オフィーリアの死を悼むこともせず贖罪をしようともせず、オフィーリアの死を踏みにじりながら穏やかに暮らしている私たちを、ビアンカは許せなかったのだ。


後悔も反省もしないなら、醜聞にまみれた憎むべき存在として後世に名を残せばいい。

自分たちのしたことを少しでも後悔して逝けばいいと。

今、私たちに向けられる世間の目は、あの日の礼拝堂で私たちを見据えたビアンカの目と同じだろう。


私たちは許されない。

許しを請う事さえ許されない。


エルサが目を覚まして私を呼んでいると告げられ、メイドに水とグラスを二つ持ってくるよう頼んで彼女の部屋へ入った。


私たちは許されない。


二人で最後の告解をし合い、水の入ったグラスに指輪の毒を垂らし入れた。

この毒はゆっくり意識を遠ざけてやがて死に至る。


メイドに王宮へ私たちの最期を知らせてもらうよう頼み、私たち二人はグラスの水を飲み干し、手を繋いでベッドに並んで横たわった。

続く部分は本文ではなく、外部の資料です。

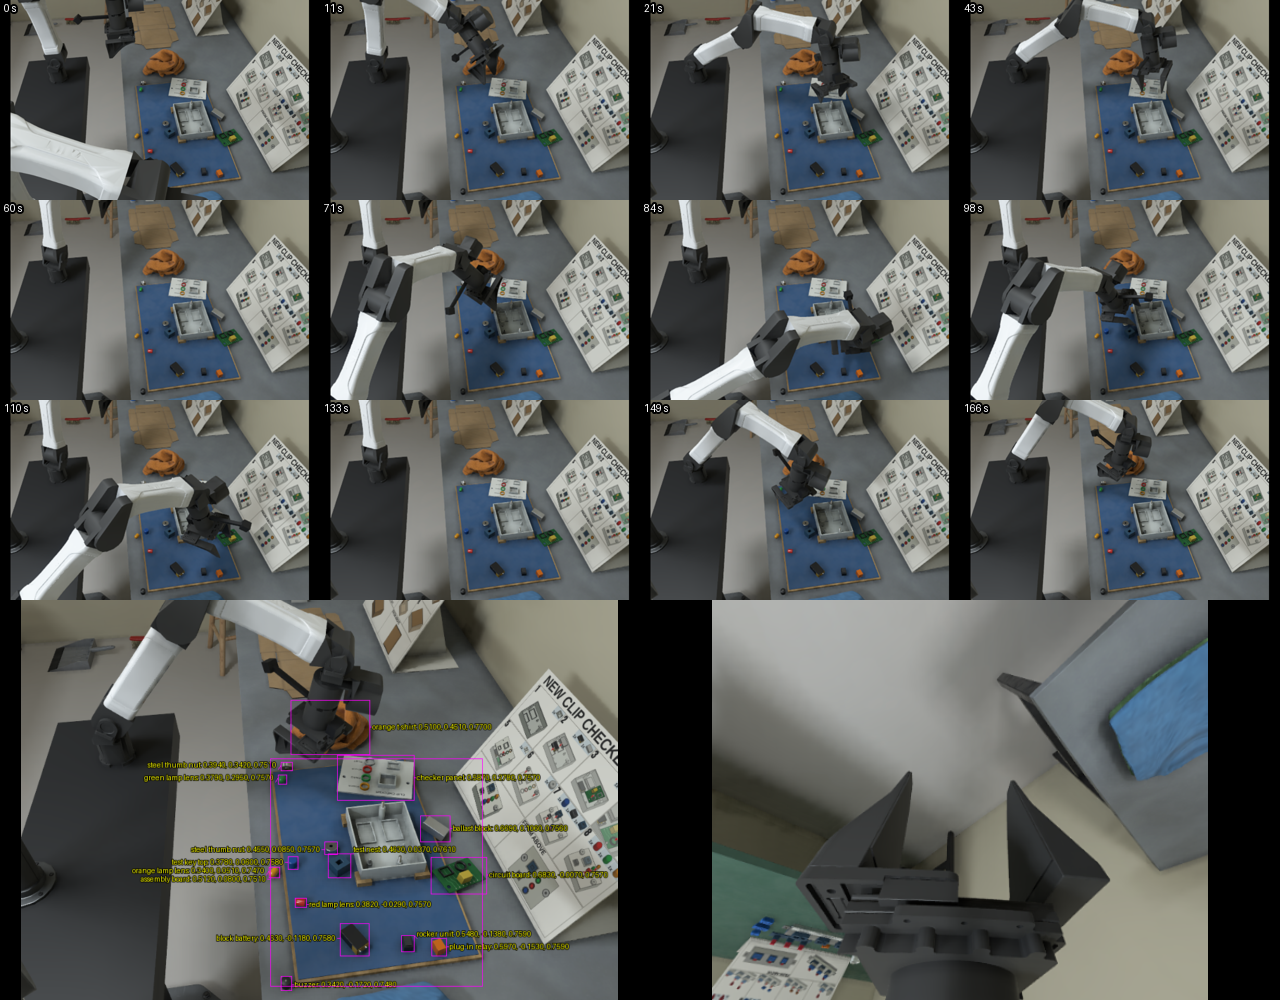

私たちは同じ墓で眠ることはできないのだから、最後の我が儘としてせめて今だけ許してほしい。


苦しみはない。


薄れゆく意識の中でふと思う。


彼らに会ったら何と声を掛ければいいのだろう。

いや、同じ所へ行くことなどできるはずがない。

願わくは生まれ変わって、今度は彼らの幸せを支えられたら・・・

いけない、たとえ生まれ変わってまっさらな関係になっても、私は彼らに迷惑をかけるかもしれない。

たとえ魂であろうとも、未来永劫二人に出会わない事が私にできる償いだ。



あぁ、エルサは先に逝ったようだ。私もすぐにそばに逝く。


「生まれ変わったレナートとオフィーリアが来世では結ばれて幸せな人生を歩めますように」


最期の言葉をつぶやき、エルサと共に吹き付ける暴風の中へ旅立った。